Anyone with experience in politics knows why the Liberals did what they did.

IF the Liberals had pushed through the legislation, the CPC and Bloc were both going to portray it a Liberal power grab, and that message would definitely get traction. The CPC had already said they'd revert back to FPTP, and the Bloc was making noises that they'd back them up.

That's why the Liberals went out of their way to do what they did. What they didn't expect was the NDP going all or nothing on MMP, a system that laypeople find difficult to understand, and certainly not one to be explained easily in a sound bite.

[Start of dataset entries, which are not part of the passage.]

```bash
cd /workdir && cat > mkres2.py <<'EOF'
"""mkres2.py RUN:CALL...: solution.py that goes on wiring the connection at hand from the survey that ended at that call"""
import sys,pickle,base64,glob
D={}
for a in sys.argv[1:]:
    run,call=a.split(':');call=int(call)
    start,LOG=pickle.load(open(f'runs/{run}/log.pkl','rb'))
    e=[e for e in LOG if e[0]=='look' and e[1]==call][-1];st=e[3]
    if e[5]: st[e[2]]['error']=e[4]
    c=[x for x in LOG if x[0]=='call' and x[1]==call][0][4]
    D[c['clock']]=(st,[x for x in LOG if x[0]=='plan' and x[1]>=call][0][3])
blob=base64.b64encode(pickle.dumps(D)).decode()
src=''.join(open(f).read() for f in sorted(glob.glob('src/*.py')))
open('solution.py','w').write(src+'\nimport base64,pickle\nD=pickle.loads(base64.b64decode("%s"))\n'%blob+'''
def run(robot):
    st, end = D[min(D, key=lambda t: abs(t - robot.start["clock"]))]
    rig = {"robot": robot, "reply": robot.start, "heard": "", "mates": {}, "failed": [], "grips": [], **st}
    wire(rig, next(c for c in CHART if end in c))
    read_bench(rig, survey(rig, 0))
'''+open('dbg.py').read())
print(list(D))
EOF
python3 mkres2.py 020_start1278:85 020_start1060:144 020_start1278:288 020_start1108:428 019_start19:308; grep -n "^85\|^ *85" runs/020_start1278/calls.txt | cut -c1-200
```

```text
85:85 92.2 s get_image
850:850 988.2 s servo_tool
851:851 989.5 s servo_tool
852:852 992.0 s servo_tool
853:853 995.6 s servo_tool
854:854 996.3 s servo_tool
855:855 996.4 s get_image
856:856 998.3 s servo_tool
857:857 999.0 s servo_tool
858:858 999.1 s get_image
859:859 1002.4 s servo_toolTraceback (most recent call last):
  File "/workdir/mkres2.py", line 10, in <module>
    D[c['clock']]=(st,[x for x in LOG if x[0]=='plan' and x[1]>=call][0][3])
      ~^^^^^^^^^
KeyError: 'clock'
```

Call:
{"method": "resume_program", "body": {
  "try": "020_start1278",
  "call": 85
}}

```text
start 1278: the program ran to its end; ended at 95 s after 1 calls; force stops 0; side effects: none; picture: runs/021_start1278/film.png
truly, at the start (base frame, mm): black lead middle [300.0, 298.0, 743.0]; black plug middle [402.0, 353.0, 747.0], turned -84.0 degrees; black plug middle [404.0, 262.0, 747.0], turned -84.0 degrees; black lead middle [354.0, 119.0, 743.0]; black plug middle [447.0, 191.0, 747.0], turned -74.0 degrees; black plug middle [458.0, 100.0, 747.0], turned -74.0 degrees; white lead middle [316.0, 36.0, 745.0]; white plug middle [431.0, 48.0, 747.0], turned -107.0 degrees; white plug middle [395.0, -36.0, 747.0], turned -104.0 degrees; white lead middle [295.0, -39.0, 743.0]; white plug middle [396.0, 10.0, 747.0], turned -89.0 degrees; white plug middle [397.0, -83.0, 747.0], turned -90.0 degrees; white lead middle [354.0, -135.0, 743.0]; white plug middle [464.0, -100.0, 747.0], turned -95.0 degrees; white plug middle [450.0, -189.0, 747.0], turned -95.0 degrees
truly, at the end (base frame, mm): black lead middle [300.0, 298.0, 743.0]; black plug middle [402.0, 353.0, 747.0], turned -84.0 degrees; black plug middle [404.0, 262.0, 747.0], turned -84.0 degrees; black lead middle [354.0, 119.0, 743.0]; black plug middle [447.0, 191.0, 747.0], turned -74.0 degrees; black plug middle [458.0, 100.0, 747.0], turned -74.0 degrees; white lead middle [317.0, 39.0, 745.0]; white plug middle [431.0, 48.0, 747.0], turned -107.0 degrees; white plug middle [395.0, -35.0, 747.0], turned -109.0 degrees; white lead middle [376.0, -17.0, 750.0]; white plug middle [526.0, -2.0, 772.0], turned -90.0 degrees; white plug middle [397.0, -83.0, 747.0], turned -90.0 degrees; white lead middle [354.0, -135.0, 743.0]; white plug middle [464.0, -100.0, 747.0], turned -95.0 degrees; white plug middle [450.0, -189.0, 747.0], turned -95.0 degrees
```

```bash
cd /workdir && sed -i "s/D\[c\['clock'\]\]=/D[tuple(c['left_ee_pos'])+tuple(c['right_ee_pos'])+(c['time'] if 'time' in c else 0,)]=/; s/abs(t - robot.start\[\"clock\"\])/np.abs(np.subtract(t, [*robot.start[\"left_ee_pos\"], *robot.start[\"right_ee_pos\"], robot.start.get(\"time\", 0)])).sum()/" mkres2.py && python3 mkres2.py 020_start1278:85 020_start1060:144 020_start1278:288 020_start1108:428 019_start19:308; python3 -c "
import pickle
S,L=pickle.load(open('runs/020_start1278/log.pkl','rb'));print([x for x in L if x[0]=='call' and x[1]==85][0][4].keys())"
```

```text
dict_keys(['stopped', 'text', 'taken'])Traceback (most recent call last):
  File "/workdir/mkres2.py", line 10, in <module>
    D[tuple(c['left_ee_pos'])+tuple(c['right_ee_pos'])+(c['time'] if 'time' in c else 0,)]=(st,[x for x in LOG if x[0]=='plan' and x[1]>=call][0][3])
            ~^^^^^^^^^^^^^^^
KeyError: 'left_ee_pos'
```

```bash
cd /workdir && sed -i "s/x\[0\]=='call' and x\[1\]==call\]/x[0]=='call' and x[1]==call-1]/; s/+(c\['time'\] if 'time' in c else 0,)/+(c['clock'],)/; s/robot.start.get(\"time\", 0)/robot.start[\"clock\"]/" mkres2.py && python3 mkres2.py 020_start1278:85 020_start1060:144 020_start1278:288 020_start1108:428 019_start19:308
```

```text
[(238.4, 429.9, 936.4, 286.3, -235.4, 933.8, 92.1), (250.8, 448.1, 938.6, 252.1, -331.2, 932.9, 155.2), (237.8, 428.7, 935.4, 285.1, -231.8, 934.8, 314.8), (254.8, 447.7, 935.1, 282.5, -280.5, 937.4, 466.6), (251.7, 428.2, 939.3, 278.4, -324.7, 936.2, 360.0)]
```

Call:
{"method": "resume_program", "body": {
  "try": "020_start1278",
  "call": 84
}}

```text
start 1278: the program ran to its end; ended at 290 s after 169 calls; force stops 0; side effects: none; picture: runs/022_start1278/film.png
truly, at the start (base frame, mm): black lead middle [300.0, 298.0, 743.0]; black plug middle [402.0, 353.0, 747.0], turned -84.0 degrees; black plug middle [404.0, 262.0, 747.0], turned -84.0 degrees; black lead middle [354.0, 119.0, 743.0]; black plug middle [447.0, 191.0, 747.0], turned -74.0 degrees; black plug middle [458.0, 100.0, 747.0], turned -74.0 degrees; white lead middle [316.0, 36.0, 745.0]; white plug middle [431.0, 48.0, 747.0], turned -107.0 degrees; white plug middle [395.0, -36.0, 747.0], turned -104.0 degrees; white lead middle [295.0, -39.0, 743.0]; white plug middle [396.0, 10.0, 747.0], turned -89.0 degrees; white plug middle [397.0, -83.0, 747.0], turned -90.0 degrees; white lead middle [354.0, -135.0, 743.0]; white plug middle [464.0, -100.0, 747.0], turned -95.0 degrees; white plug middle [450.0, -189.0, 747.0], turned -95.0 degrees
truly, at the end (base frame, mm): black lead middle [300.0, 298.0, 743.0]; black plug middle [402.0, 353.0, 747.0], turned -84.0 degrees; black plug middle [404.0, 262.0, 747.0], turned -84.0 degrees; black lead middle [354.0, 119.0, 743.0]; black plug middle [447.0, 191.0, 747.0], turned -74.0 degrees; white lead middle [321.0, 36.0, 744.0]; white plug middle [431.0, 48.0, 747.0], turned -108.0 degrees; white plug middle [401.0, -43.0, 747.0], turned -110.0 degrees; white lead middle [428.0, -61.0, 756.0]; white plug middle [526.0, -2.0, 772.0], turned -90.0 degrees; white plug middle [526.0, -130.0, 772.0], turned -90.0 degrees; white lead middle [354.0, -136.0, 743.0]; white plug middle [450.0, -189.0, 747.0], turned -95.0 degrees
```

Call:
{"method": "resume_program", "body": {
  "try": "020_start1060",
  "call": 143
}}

Internal Liberal polling, not the dog and pony online poll, found that most people didn't care, but could easily be convinced it was a power grab. They were putting a lot of effort in something that had no upside, but a pile of potential downside.

They cut their losses, and aside from online forums, paid little price for it.

[–] [email protected] 1 points 5 months ago (1 children)

Congrats on having "experience in politics" (whatever that means), but it seems like you just used a lot of words to agree with me:

Trudeau lied about electoral reform.

Trying to justify it with Machiavellian politics doesn't change that simple fact.

[–] [email protected] -1 points 5 months ago

No. That's a completely reductivist take. They gave it a shot, the NDP were MMP or bust, the CPC got the others to agree to a referendum that they knew would fail. At that point the project was dead.